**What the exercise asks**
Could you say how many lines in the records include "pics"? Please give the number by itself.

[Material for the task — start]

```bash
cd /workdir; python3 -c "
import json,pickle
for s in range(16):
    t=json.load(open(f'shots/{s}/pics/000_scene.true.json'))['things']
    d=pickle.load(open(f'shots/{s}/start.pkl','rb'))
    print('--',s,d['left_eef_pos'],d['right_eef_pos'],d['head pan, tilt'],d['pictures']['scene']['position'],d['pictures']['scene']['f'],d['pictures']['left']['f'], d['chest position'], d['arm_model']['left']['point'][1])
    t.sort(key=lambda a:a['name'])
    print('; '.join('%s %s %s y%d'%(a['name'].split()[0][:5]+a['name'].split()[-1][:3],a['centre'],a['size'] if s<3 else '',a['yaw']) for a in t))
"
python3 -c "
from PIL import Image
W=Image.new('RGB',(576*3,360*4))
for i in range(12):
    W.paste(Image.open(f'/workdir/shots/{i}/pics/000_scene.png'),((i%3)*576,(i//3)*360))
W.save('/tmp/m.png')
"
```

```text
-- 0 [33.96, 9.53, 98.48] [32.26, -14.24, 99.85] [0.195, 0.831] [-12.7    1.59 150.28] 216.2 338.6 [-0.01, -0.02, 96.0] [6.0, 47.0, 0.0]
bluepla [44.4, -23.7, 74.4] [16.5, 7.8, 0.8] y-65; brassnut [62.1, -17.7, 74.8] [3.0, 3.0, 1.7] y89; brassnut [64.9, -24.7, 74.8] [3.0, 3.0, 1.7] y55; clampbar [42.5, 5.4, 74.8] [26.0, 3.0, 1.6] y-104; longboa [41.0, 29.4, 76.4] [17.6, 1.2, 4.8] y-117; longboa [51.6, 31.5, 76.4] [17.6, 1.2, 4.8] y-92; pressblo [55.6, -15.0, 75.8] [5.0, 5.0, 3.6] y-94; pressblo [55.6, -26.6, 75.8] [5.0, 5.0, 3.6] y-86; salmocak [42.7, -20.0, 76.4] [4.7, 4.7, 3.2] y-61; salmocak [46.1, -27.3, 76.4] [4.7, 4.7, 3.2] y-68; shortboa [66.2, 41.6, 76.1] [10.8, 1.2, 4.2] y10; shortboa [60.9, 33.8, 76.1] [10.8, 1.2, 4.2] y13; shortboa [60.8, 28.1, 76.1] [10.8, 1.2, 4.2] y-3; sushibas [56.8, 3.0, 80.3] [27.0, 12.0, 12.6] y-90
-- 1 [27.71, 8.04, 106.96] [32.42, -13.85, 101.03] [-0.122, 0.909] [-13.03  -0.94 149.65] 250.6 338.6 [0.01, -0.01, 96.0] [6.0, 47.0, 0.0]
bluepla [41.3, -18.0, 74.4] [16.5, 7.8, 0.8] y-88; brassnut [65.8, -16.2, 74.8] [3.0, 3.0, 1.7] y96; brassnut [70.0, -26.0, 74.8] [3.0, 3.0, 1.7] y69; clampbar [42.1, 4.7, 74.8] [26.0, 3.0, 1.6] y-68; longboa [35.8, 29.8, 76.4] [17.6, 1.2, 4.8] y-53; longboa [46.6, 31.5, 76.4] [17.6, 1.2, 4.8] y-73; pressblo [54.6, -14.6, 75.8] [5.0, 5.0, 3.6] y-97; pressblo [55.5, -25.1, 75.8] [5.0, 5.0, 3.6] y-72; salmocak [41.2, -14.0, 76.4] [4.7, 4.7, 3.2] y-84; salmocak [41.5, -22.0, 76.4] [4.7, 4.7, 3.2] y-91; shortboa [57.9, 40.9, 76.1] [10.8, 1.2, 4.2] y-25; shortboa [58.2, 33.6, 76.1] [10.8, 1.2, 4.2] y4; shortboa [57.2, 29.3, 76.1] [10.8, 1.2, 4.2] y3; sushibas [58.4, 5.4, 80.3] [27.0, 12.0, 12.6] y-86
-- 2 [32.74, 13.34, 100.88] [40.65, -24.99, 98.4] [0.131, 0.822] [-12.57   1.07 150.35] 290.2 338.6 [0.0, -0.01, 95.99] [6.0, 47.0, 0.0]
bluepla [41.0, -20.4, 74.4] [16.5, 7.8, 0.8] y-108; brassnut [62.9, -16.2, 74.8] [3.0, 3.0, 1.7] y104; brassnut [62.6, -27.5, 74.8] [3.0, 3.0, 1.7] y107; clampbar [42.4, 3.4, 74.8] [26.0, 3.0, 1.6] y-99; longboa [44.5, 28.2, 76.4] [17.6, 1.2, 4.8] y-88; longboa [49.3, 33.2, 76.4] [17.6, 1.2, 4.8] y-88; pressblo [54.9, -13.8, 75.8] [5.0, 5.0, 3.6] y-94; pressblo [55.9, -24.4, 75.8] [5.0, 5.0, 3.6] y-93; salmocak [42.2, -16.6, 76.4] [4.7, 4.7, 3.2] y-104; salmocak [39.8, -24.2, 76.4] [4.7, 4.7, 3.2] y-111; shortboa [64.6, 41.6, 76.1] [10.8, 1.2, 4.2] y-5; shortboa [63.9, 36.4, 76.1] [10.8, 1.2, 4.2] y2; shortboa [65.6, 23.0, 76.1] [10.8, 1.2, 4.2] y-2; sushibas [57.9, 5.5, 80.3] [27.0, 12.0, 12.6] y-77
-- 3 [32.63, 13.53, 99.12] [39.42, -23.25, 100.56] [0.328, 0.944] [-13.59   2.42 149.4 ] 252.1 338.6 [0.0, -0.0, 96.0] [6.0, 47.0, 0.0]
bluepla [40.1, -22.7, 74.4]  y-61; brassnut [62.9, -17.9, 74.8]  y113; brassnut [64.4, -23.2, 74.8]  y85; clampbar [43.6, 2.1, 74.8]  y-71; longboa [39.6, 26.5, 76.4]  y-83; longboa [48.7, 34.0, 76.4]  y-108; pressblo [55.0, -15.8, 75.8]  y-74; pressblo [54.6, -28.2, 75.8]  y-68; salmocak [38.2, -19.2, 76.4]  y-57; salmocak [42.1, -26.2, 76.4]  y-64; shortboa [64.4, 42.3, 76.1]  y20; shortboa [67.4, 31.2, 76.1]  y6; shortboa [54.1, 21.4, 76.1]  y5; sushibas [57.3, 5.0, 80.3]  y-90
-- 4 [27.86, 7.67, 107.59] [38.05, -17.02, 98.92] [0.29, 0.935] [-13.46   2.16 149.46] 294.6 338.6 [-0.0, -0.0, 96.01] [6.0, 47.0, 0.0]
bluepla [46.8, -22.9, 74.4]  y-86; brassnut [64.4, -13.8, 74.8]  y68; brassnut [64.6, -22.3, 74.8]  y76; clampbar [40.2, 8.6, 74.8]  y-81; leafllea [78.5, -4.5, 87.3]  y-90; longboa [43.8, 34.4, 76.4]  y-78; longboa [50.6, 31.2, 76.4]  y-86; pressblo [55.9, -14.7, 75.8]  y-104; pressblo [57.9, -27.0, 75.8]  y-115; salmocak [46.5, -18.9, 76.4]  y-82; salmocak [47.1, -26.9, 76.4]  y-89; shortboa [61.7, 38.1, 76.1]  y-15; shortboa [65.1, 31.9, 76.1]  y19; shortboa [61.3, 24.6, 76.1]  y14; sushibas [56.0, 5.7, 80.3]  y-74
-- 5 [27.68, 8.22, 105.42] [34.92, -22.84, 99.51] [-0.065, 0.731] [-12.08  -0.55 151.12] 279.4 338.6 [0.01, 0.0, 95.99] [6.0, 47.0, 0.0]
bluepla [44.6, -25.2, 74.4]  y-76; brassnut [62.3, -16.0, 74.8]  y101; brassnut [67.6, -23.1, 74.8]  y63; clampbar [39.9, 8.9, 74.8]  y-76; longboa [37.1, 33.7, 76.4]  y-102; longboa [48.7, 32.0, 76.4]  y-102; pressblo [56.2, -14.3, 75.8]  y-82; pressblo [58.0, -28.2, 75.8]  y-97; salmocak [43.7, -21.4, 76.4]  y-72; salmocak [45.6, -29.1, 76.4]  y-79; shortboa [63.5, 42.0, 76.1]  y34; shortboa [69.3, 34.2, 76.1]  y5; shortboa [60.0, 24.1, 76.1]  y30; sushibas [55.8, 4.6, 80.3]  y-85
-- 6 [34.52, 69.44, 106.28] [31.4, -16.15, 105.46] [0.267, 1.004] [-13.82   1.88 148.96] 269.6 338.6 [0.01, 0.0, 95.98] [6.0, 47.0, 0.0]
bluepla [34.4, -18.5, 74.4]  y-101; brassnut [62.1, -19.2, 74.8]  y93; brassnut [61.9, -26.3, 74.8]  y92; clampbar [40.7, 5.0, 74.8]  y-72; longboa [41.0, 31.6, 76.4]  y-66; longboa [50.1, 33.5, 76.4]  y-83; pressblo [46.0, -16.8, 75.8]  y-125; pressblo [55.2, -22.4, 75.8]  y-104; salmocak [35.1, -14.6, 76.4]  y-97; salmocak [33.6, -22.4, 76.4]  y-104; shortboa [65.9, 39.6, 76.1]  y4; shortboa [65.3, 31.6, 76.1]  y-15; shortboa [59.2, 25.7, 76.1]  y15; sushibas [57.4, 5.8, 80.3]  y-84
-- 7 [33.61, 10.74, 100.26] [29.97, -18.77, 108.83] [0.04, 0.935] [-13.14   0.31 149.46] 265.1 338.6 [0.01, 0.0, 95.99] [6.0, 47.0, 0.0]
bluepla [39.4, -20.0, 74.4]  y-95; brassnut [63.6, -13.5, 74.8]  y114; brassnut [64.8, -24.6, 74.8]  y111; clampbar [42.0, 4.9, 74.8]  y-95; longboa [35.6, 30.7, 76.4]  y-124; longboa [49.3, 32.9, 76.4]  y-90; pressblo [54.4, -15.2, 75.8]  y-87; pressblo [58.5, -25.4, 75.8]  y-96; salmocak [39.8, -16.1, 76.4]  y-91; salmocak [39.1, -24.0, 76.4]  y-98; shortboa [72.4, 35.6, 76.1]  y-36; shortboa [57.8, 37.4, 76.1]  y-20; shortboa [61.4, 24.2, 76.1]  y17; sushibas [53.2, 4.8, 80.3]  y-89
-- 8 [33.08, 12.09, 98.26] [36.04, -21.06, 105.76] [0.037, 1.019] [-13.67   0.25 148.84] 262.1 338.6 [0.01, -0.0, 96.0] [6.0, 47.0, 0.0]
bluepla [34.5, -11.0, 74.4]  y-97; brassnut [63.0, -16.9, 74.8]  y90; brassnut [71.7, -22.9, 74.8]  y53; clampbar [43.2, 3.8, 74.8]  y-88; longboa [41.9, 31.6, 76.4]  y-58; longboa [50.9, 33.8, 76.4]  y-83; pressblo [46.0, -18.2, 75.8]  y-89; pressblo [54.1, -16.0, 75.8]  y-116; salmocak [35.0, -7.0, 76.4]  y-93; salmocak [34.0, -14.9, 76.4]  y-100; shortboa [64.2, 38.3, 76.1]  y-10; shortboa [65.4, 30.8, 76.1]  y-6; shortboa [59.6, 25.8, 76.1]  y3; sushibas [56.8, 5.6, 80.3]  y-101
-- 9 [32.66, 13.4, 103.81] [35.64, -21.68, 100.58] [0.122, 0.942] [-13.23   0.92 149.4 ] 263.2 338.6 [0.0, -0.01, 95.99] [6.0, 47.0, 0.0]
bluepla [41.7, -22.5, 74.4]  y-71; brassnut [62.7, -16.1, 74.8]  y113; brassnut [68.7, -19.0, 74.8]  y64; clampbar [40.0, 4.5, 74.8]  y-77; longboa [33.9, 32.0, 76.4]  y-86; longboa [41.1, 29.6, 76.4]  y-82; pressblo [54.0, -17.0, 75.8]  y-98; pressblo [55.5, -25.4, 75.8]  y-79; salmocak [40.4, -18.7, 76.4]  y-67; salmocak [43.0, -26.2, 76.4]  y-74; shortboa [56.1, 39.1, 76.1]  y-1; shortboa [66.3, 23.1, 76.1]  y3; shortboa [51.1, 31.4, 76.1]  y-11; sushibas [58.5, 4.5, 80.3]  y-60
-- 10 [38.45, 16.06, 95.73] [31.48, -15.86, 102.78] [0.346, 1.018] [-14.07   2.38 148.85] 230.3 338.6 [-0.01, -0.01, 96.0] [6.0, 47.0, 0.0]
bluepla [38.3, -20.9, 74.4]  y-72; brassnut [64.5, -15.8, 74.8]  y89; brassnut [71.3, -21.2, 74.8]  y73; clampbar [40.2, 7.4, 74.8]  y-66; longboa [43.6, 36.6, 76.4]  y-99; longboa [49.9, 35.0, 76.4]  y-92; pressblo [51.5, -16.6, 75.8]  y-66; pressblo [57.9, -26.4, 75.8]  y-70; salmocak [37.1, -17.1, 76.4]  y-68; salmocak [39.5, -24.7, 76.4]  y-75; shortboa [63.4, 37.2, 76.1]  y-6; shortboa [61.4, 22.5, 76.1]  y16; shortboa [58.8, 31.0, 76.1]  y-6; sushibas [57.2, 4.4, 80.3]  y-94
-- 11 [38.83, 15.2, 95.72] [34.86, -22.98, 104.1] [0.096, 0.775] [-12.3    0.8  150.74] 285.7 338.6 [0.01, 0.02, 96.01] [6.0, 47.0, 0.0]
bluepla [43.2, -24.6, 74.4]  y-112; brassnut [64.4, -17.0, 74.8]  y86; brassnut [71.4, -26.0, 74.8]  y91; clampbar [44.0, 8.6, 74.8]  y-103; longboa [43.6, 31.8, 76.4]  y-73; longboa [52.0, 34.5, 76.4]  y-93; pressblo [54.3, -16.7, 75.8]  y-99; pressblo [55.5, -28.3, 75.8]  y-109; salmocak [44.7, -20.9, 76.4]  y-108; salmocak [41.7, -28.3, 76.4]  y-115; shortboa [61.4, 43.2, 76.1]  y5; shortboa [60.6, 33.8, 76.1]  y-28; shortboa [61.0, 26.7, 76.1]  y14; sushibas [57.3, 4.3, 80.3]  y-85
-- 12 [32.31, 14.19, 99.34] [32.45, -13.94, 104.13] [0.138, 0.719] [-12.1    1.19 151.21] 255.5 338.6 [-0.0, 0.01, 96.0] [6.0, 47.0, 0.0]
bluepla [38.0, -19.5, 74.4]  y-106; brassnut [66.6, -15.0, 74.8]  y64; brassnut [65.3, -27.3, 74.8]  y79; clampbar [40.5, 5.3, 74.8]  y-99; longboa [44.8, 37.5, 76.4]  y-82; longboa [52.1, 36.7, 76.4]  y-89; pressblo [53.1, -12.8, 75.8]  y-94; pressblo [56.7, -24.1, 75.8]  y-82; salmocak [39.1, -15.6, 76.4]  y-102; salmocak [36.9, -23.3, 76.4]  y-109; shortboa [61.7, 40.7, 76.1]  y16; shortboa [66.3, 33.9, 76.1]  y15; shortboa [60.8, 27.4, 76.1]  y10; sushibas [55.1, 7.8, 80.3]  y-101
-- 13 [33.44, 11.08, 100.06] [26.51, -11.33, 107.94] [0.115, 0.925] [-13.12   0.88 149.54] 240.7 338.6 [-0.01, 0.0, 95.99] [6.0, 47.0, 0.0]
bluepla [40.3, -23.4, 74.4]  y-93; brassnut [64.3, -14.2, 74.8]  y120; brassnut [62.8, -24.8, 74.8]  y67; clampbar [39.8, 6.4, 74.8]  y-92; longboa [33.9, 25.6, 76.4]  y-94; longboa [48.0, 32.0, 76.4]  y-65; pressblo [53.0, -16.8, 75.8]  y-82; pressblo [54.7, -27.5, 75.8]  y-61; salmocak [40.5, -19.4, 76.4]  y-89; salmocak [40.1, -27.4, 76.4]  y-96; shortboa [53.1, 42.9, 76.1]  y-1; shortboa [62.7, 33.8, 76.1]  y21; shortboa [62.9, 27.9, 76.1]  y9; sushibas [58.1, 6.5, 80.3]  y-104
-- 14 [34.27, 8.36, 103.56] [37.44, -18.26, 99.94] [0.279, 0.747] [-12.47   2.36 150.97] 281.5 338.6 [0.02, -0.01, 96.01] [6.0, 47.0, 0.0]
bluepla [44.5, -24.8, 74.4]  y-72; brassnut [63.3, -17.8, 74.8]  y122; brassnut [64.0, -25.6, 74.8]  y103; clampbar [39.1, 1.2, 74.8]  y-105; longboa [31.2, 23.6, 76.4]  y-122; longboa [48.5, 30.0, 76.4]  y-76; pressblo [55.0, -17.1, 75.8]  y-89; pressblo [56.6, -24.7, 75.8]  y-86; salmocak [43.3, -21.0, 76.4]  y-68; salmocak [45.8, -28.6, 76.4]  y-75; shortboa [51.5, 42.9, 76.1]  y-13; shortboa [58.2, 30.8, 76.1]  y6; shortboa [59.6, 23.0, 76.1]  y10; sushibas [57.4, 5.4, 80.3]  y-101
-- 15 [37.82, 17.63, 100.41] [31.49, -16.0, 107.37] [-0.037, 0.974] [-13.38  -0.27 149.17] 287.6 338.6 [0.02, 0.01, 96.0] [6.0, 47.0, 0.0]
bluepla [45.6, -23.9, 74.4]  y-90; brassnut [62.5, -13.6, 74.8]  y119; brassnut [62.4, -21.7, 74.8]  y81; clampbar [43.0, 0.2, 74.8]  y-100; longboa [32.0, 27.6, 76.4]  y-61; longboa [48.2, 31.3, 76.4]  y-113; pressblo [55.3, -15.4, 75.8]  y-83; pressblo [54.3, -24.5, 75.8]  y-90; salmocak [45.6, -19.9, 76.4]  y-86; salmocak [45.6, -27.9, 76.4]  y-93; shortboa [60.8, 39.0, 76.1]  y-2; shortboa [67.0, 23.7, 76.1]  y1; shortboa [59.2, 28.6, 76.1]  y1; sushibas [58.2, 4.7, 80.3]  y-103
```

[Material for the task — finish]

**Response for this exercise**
2